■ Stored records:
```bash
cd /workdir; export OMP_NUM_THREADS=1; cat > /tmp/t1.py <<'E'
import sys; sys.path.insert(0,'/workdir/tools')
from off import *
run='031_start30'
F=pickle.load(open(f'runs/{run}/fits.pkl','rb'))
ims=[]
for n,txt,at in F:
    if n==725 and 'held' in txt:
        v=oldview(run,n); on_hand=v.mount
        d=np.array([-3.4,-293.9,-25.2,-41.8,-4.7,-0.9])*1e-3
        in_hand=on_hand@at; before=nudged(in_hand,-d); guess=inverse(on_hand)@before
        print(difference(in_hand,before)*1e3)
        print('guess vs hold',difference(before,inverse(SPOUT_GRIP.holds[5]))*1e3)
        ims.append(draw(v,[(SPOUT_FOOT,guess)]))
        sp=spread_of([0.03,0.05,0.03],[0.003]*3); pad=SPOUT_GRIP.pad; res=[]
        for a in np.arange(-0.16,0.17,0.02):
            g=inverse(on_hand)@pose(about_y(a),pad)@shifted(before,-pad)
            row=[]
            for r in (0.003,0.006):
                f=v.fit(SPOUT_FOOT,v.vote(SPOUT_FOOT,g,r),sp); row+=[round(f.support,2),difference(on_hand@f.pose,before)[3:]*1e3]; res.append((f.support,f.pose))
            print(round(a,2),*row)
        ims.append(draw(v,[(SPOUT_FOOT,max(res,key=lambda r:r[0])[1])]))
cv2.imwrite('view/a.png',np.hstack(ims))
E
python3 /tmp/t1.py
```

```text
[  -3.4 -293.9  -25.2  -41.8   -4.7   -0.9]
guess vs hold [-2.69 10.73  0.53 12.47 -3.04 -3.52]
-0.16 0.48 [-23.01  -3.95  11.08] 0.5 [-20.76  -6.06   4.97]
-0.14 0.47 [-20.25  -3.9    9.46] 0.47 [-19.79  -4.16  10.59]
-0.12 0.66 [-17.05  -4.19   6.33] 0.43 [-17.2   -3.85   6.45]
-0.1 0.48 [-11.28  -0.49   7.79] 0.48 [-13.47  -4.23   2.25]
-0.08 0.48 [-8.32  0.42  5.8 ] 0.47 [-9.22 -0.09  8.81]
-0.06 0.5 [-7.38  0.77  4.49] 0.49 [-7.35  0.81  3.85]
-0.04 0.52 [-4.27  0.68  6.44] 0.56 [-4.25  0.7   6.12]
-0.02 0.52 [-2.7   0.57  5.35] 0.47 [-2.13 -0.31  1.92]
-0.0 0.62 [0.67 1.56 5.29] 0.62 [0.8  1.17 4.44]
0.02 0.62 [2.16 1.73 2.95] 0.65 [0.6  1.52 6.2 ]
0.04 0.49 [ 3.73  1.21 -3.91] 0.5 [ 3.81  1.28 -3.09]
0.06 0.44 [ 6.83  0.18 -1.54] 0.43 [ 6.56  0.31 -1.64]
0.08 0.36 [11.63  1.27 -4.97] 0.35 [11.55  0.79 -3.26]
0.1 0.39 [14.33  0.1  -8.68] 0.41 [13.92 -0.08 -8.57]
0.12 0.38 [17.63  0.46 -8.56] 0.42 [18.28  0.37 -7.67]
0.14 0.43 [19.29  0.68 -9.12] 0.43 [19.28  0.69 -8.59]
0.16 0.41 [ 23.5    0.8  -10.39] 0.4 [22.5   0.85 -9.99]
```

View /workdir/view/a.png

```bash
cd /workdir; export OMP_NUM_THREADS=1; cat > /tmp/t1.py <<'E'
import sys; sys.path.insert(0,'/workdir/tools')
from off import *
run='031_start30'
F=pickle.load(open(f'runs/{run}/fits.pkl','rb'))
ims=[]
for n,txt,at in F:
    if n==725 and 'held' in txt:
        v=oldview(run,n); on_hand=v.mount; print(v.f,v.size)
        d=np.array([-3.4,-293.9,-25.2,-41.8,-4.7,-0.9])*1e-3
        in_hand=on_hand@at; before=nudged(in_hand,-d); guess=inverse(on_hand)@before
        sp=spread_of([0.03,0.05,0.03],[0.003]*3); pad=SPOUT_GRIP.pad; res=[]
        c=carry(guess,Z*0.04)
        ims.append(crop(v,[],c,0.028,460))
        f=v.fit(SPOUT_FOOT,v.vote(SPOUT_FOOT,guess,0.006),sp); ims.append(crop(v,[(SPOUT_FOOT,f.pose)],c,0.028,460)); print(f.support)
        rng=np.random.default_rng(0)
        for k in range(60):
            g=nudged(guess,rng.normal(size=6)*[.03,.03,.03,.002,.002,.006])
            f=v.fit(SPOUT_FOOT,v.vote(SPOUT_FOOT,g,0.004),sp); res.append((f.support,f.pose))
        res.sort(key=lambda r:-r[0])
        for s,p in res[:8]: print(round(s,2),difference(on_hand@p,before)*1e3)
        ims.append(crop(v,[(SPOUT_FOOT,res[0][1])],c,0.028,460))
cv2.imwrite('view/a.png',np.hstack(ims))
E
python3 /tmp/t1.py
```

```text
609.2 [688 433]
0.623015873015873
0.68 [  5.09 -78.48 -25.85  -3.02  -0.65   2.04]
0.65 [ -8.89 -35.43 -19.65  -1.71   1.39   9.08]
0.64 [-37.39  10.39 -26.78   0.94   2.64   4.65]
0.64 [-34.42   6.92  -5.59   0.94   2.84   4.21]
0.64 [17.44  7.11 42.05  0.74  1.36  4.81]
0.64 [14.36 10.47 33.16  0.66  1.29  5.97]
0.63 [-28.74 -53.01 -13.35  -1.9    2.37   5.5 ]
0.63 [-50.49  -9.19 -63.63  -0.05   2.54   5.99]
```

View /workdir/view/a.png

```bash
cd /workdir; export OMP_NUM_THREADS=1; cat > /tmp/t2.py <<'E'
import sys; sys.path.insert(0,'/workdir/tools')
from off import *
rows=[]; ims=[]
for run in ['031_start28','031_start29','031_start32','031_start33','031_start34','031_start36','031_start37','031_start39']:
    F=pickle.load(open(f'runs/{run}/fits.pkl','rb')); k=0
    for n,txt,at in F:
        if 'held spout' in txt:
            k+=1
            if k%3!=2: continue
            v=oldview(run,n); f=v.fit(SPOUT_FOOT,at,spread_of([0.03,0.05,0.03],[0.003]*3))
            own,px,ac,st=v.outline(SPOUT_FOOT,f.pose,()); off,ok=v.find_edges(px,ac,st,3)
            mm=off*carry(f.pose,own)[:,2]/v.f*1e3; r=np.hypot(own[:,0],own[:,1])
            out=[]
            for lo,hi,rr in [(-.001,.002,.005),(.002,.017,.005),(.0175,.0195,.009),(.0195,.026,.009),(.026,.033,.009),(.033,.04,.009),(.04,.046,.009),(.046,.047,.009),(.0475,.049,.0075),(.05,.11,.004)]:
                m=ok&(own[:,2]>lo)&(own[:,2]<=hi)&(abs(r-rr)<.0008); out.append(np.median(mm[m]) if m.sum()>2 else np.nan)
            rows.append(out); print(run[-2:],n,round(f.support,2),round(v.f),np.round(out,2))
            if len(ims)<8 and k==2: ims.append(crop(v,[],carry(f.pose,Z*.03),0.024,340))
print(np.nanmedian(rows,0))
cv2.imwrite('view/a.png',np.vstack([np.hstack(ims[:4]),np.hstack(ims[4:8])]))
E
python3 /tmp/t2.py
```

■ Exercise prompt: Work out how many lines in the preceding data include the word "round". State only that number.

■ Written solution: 4